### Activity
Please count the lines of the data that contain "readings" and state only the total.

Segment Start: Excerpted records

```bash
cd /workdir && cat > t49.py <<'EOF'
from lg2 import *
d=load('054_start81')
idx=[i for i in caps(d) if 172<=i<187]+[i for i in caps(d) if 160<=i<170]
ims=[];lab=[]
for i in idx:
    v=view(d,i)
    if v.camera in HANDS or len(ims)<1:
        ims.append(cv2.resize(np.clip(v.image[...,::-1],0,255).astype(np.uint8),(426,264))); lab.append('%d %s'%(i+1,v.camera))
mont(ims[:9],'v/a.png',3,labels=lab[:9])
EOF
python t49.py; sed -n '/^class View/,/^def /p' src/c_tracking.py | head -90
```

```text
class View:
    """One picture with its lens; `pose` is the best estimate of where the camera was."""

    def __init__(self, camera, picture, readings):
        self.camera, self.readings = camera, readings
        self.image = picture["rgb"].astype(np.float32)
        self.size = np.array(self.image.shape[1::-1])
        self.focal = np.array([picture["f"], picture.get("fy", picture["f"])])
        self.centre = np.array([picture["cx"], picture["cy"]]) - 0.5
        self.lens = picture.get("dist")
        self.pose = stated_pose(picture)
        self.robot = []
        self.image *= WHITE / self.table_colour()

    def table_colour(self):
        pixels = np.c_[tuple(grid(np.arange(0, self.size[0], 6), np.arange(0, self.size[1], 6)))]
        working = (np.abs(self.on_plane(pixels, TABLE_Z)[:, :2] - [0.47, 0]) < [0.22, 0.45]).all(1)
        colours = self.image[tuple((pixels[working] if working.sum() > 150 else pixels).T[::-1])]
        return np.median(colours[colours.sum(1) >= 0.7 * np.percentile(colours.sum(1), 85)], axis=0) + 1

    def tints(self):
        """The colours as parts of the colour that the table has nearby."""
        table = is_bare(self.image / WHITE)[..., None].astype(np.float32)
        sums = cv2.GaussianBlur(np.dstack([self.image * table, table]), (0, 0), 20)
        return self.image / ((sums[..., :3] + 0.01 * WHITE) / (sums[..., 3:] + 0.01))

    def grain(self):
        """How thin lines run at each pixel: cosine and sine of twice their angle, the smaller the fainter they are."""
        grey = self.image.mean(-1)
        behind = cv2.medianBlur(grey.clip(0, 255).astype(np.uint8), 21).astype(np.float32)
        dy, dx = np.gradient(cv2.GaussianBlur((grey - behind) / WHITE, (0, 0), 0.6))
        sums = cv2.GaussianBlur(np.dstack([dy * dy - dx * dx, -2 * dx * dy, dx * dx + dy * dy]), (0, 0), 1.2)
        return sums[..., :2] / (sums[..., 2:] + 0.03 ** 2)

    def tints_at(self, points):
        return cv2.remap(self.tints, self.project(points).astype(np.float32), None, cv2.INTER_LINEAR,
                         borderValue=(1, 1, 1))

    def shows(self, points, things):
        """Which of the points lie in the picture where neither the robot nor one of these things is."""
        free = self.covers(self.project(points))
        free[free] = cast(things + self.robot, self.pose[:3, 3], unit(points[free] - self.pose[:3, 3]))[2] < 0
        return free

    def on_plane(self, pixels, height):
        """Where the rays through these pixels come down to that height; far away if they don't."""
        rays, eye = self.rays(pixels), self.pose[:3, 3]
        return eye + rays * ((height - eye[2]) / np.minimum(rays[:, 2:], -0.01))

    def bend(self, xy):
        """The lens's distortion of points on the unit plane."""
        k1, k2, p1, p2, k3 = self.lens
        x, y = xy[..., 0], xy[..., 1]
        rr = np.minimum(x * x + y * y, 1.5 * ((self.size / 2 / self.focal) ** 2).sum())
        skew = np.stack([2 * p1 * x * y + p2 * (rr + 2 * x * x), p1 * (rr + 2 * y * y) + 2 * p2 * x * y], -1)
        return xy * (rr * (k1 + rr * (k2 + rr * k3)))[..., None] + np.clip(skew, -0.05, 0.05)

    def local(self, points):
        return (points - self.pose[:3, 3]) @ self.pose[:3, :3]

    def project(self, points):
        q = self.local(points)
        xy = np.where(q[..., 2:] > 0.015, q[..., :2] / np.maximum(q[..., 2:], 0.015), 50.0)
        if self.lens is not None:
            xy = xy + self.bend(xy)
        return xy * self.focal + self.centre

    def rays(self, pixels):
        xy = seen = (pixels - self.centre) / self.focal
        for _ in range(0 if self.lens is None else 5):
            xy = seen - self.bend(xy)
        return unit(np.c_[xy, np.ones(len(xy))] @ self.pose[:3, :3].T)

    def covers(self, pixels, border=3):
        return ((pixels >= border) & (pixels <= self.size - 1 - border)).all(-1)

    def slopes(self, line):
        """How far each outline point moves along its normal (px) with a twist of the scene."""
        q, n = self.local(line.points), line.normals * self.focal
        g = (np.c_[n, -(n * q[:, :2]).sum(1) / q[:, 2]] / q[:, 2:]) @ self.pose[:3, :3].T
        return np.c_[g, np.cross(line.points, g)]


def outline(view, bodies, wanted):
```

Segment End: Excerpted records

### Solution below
2